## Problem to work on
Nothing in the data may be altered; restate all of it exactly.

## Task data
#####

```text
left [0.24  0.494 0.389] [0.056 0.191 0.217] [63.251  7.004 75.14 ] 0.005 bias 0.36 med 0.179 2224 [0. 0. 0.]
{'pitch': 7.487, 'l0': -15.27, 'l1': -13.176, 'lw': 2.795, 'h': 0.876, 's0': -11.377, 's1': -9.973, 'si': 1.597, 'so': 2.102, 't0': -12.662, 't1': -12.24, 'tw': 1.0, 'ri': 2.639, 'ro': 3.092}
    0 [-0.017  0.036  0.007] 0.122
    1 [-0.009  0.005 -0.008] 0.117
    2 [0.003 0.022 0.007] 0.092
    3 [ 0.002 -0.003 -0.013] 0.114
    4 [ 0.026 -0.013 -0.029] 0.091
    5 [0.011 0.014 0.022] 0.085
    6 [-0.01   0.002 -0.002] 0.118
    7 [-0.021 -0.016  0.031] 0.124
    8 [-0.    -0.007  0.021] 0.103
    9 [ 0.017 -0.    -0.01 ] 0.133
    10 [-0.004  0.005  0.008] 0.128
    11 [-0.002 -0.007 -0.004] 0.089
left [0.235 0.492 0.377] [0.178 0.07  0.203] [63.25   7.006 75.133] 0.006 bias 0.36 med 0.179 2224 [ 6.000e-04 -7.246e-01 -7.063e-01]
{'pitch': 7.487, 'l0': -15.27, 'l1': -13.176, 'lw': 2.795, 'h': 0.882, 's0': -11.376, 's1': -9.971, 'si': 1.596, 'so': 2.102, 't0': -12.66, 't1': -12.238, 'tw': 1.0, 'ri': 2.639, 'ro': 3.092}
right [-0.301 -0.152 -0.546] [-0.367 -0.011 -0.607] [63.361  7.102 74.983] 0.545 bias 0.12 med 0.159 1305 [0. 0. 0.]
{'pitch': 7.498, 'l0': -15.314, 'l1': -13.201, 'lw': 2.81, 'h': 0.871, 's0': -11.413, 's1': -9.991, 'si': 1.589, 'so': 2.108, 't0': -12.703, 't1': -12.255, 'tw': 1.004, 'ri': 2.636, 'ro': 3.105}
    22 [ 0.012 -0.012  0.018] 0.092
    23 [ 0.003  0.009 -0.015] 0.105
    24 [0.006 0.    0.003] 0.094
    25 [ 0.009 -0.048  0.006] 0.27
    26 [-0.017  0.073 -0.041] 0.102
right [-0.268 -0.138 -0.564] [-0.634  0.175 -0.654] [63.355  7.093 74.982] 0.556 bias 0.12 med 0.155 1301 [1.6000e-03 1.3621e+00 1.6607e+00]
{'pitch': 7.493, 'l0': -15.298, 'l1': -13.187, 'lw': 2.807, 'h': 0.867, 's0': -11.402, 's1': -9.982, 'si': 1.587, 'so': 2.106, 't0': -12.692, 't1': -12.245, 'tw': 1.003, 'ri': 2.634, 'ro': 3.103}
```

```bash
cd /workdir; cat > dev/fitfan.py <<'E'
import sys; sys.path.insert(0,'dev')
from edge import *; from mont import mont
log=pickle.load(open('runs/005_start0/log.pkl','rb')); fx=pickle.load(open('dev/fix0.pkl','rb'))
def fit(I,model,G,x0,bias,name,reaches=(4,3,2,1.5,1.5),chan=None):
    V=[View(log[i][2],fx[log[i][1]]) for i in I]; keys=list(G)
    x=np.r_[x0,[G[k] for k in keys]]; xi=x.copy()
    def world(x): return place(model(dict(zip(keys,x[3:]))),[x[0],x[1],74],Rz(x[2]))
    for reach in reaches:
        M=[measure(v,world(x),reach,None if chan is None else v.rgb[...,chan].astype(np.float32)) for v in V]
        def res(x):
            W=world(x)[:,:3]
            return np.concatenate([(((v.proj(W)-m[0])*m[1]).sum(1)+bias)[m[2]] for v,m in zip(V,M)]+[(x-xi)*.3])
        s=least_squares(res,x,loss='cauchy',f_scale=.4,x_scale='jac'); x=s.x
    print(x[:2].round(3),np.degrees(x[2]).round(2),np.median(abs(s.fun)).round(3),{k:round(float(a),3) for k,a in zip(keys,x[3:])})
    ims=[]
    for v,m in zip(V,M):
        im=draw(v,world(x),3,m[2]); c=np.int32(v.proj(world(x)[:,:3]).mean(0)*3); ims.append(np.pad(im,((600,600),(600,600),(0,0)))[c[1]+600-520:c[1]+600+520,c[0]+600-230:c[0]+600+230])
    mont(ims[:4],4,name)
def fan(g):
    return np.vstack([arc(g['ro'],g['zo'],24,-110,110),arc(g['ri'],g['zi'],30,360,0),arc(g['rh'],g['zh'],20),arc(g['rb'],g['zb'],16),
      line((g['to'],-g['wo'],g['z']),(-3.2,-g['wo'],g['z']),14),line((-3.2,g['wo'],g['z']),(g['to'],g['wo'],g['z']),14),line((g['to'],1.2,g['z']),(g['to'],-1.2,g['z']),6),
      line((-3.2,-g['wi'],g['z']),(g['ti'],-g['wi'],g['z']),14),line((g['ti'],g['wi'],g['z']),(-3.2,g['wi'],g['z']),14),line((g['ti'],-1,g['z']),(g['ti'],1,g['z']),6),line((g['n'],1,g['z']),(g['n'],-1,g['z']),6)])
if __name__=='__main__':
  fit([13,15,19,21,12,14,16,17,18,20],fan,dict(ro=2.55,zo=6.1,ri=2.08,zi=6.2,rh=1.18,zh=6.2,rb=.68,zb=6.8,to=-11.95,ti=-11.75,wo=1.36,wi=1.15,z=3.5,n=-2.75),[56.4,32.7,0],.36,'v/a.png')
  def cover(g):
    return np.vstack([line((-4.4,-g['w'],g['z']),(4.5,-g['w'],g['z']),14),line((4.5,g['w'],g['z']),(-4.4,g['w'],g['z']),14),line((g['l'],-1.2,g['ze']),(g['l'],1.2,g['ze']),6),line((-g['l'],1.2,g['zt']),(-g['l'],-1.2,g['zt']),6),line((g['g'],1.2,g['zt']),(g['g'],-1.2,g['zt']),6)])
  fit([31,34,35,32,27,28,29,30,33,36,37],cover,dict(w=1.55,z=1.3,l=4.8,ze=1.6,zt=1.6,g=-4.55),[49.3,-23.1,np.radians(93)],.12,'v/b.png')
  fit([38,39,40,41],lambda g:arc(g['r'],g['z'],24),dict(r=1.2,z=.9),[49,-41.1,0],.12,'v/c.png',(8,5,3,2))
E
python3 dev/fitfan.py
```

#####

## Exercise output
```text
left [0.24  0.494 0.389] [0.056 0.191 0.217] [63.251  7.004 75.14 ] 0.005 bias 0.36 med 0.179 2224 [0. 0. 0.]
{'pitch': 7.487, 'l0': -15.27, 'l1': -13.176, 'lw': 2.795, 'h': 0.876, 's0': -11.377, 's1': -9.973, 'si': 1.597, 'so': 2.102, 't0': -12.662, 't1': -12.24, 'tw': 1.0, 'ri': 2.639, 'ro': 3.092}
    0 [-0.017  0.036  0.007] 0.122
    1 [-0.009  0.005 -0.008] 0.117
    2 [0.003 0.022 0.007] 0.092
    3 [ 0.002 -0.003 -0.013] 0.114
    4 [ 0.026 -0.013 -0.029] 0.091
    5 [0.011 0.014 0.022] 0.085
    6 [-0.01   0.002 -0.002] 0.118
    7 [-0.021 -0.016  0.031] 0.124
    8 [-0.    -0.007  0.021] 0.103
    9 [ 0.017 -0.    -0.01 ] 0.133
    10 [-0.004  0.005  0.008] 0.128
    11 [-0.002 -0.007 -0.004] 0.089
left [0.235 0.492 0.377] [0.178 0.07  0.203] [63.25   7.006 75.133] 0.006 bias 0.36 med 0.179 2224 [ 6.000e-04 -7.246e-01 -7.063e-01]
{'pitch': 7.487, 'l0': -15.27, 'l1': -13.176, 'lw': 2.795, 'h': 0.882, 's0': -11.376, 's1': -9.971, 'si': 1.596, 'so': 2.102, 't0': -12.66, 't1': -12.238, 'tw': 1.0, 'ri': 2.639, 'ro': 3.092}
right [-0.301 -0.152 -0.546] [-0.367 -0.011 -0.607] [63.361  7.102 74.983] 0.545 bias 0.12 med 0.159 1305 [0. 0. 0.]
{'pitch': 7.498, 'l0': -15.314, 'l1': -13.201, 'lw': 2.81, 'h': 0.871, 's0': -11.413, 's1': -9.991, 'si': 1.589, 'so': 2.108, 't0': -12.703, 't1': -12.255, 'tw': 1.004, 'ri': 2.636, 'ro': 3.105}
    22 [ 0.012 -0.012  0.018] 0.092
    23 [ 0.003  0.009 -0.015] 0.105
    24 [0.006 0.    0.003] 0.094
    25 [ 0.009 -0.048  0.006] 0.27
    26 [-0.017  0.073 -0.041] 0.102
right [-0.268 -0.138 -0.564] [-0.634  0.175 -0.654] [63.355  7.093 74.982] 0.556 bias 0.12 med 0.155 1301 [1.6000e-03 1.3621e+00 1.6607e+00]
{'pitch': 7.493, 'l0': -15.298, 'l1': -13.187, 'lw': 2.807, 'h': 0.867, 's0': -11.402, 's1': -9.982, 'si': 1.587, 'so': 2.106, 't0': -12.692, 't1': -12.245, 'tw': 1.003, 'ri': 2.634, 'ro': 3.103}
```

```bash
cd /workdir; cat > dev/fitfan.py <<'E'
import sys; sys.path.insert(0,'dev')
from edge import *; from mont import mont
log=pickle.load(open('runs/005_start0/log.pkl','rb')); fx=pickle.load(open('dev/fix0.pkl','rb'))
def fit(I,model,G,x0,bias,name,reaches=(4,3,2,1.5,1.5),chan=None):
    V=[View(log[i][2],fx[log[i][1]]) for i in I]; keys=list(G)
    x=np.r_[x0,[G[k] for k in keys]]; xi=x.copy()
    def world(x): return place(model(dict(zip(keys,x[3:]))),[x[0],x[1],74],Rz(x[2]))
    for reach in reaches:
        M=[measure(v,world(x),reach,None if chan is None else v.rgb[...,chan].astype(np.float32)) for v in V]
        def res(x):
            W=world(x)[:,:3]
            return np.concatenate([(((v.proj(W)-m[0])*m[1]).sum(1)+bias)[m[2]] for v,m in zip(V,M)]+[(x-xi)*.3])
        s=least_squares(res,x,loss='cauchy',f_scale=.4,x_scale='jac'); x=s.x
    print(x[:2].round(3),np.degrees(x[2]).round(2),np.median(abs(s.fun)).round(3),{k:round(float(a),3) for k,a in zip(keys,x[3:])})
    ims=[]
    for v,m in zip(V,M):
        im=draw(v,world(x),3,m[2]); c=np.int32(v.proj(world(x)[:,:3]).mean(0)*3); ims.append(np.pad(im,((600,600),(600,600),(0,0)))[c[1]+600-520:c[1]+600+520,c[0]+600-230:c[0]+600+230])
    mont(ims[:4],4,name)
def fan(g):
    return np.vstack([arc(g['ro'],g['zo'],24,-110,110),arc(g['ri'],g['zi'],30,360,0),arc(g['rh'],g['zh'],20),arc(g['rb'],g['zb'],16),
      line((g['to'],-g['wo'],g['z']),(-3.2,-g['wo'],g['z']),14),line((-3.2,g['wo'],g['z']),(g['to'],g['wo'],g['z']),14),line((g['to'],1.2,g['z']),(g['to'],-1.2,g['z']),6),
      line((-3.2,-g['wi'],g['z']),(g['ti'],-g['wi'],g['z']),14),line((g['ti'],g['wi'],g['z']),(-3.2,g['wi'],g['z']),14),line((g['ti'],-1,g['z']),(g['ti'],1,g['z']),6),line((g['n'],1,g['z']),(g['n'],-1,g['z']),6)])
if __name__=='__main__':
  fit([13,15,19,21,12,14,16,17,18,20],fan,dict(ro=2.55,zo=6.1,ri=2.08,zi=6.2,rh=1.18,zh=6.2,rb=.68,zb=6.8,to=-11.95,ti=-11.75,wo=1.36,wi=1.15,z=3.5,n=-2.75),[56.4,32.7,0],.36,'v/a.png')
  def cover(g):
    return np.vstack([line((-4.4,-g['w'],g['z']),(4.5,-g['w'],g['z']),14),line((4.5,g['w'],g['z']),(-4.4,g['w'],g['z']),14),line((g['l'],-1.2,g['ze']),(g['l'],1.2,g['ze']),6),line((-g['l'],1.2,g['zt']),(-g['l'],-1.2,g['zt']),6),line((g['g'],1.2,g['zt']),(g['g'],-1.2,g['zt']),6)])
  fit([31,34,35,32,27,28,29,30,33,36,37],cover,dict(w=1.55,z=1.3,l=4.8,ze=1.6,zt=1.6,g=-4.55),[49.3,-23.1,np.radians(93)],.12,'v/b.png')
  fit([38,39,40,41],lambda g:arc(g['r'],g['z'],24),dict(r=1.2,z=.9),[49,-41.1,0],.12,'v/c.png',(8,5,3,2))
E
python3 dev/fitfan.py
```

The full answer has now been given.